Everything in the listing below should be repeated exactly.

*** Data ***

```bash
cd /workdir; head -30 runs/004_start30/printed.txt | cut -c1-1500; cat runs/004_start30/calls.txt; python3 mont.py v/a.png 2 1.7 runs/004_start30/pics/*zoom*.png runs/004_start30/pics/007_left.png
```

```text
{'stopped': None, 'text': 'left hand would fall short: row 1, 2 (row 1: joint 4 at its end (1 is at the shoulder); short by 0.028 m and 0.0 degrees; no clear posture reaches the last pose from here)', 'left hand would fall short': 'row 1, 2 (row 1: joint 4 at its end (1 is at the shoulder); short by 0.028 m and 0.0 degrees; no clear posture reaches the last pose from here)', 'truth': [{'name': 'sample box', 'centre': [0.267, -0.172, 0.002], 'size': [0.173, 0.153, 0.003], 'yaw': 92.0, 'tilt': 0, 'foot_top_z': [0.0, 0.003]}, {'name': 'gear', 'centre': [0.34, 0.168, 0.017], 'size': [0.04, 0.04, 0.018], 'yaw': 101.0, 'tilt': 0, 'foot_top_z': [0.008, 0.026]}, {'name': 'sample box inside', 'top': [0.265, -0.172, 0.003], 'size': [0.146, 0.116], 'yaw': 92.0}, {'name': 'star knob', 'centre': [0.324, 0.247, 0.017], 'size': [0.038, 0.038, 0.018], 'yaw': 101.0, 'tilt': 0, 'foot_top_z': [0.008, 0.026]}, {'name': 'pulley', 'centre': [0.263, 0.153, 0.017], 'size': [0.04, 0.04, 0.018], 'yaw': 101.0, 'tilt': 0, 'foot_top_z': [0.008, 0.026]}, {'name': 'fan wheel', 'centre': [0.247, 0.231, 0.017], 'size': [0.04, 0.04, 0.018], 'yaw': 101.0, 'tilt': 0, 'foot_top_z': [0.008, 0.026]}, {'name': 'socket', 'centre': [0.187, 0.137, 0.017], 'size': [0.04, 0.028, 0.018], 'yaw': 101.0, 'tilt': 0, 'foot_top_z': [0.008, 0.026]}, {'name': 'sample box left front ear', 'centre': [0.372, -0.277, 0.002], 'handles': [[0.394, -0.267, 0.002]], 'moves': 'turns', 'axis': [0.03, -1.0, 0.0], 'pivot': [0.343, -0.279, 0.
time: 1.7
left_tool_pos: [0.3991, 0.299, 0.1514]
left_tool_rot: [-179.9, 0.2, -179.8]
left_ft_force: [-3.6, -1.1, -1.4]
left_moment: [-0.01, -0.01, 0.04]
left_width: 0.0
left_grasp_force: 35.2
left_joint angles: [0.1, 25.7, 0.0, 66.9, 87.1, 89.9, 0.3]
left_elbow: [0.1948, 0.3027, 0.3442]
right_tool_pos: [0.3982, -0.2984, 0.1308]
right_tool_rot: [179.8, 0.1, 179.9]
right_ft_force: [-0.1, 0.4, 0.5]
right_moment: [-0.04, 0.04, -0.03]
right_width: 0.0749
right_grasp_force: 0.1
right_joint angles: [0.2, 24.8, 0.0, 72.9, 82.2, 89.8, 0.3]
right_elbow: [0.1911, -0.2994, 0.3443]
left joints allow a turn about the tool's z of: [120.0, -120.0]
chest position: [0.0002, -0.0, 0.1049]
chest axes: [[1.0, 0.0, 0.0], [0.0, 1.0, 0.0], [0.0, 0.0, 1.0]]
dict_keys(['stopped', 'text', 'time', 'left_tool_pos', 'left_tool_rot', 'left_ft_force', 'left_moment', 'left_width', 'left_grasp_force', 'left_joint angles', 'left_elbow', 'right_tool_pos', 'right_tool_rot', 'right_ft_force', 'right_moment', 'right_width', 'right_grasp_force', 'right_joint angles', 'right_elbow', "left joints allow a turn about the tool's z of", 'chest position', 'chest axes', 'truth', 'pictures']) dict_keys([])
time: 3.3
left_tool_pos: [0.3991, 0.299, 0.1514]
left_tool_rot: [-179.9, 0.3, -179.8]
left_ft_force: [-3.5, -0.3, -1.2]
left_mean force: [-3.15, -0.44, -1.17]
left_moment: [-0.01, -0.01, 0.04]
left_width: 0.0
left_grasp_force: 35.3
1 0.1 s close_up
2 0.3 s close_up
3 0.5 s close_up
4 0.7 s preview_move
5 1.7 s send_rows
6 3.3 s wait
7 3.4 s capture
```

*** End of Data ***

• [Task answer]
```bash
cd /workdir; head -30 runs/004_start30/printed.txt | cut -c1-1500; cat runs/004_start30/calls.txt; python3 mont.py v/a.png 2 1.7 runs/004_start30/pics/*zoom*.png runs/004_start30/pics/007_left.png
```

```text
{'stopped': None, 'text': 'left hand would fall short: row 1, 2 (row 1: joint 4 at its end (1 is at the shoulder); short by 0.028 m and 0.0 degrees; no clear posture reaches the last pose from here)', 'left hand would fall short': 'row 1, 2 (row 1: joint 4 at its end (1 is at the shoulder); short by 0.028 m and 0.0 degrees; no clear posture reaches the last pose from here)', 'truth': [{'name': 'sample box', 'centre': [0.267, -0.172, 0.002], 'size': [0.173, 0.153, 0.003], 'yaw': 92.0, 'tilt': 0, 'foot_top_z': [0.0, 0.003]}, {'name': 'gear', 'centre': [0.34, 0.168, 0.017], 'size': [0.04, 0.04, 0.018], 'yaw': 101.0, 'tilt': 0, 'foot_top_z': [0.008, 0.026]}, {'name': 'sample box inside', 'top': [0.265, -0.172, 0.003], 'size': [0.146, 0.116], 'yaw': 92.0}, {'name': 'star knob', 'centre': [0.324, 0.247, 0.017], 'size': [0.038, 0.038, 0.018], 'yaw': 101.0, 'tilt': 0, 'foot_top_z': [0.008, 0.026]}, {'name': 'pulley', 'centre': [0.263, 0.153, 0.017], 'size': [0.04, 0.04, 0.018], 'yaw': 101.0, 'tilt': 0, 'foot_top_z': [0.008, 0.026]}, {'name': 'fan wheel', 'centre': [0.247, 0.231, 0.017], 'size': [0.04, 0.04, 0.018], 'yaw': 101.0, 'tilt': 0, 'foot_top_z': [0.008, 0.026]}, {'name': 'socket', 'centre': [0.187, 0.137, 0.017], 'size': [0.04, 0.028, 0.018], 'yaw': 101.0, 'tilt': 0, 'foot_top_z': [0.008, 0.026]}, {'name': 'sample box left front ear', 'centre': [0.372, -0.277, 0.002], 'handles': [[0.394, -0.267, 0.002]], 'moves': 'turns', 'axis': [0.03, -1.0, 0.0], 'pivot': [0.343, -0.279, 0.
time: 1.7
left_tool_pos: [0.3991, 0.299, 0.1514]
left_tool_rot: [-179.9, 0.2, -179.8]
left_ft_force: [-3.6, -1.1, -1.4]
left_moment: [-0.01, -0.01, 0.04]
left_width: 0.0
left_grasp_force: 35.2
left_joint angles: [0.1, 25.7, 0.0, 66.9, 87.1, 89.9, 0.3]
left_elbow: [0.1948, 0.3027, 0.3442]
right_tool_pos: [0.3982, -0.2984, 0.1308]
right_tool_rot: [179.8, 0.1, 179.9]
right_ft_force: [-0.1, 0.4, 0.5]
right_moment: [-0.04, 0.04, -0.03]
right_width: 0.0749
right_grasp_force: 0.1
right_joint angles: [0.2, 24.8, 0.0, 72.9, 82.2, 89.8, 0.3]
right_elbow: [0.1911, -0.2994, 0.3443]
left joints allow a turn about the tool's z of: [120.0, -120.0]
chest position: [0.0002, -0.0, 0.1049]
chest axes: [[1.0, 0.0, 0.0], [0.0, 1.0, 0.0], [0.0, 0.0, 1.0]]
dict_keys(['stopped', 'text', 'time', 'left_tool_pos', 'left_tool_rot', 'left_ft_force', 'left_moment', 'left_width', 'left_grasp_force', 'left_joint angles', 'left_elbow', 'right_tool_pos', 'right_tool_rot', 'right_ft_force', 'right_moment', 'right_width', 'right_grasp_force', 'right_joint angles', 'right_elbow', "left joints allow a turn about the tool's z of", 'chest position', 'chest axes', 'truth', 'pictures']) dict_keys([])
time: 3.3
left_tool_pos: [0.3991, 0.299, 0.1514]
left_tool_rot: [-179.9, 0.3, -179.8]
left_ft_force: [-3.5, -0.3, -1.2]
left_mean force: [-3.15, -0.44, -1.17]
left_moment: [-0.01, -0.01, 0.04]
left_width: 0.0
left_grasp_force: 35.3
1 0.1 s close_up
2 0.3 s close_up
3 0.5 s close_up
4 0.7 s preview_move
5 1.7 s send_rows
6 3.3 s wait
7 3.4 s capture
```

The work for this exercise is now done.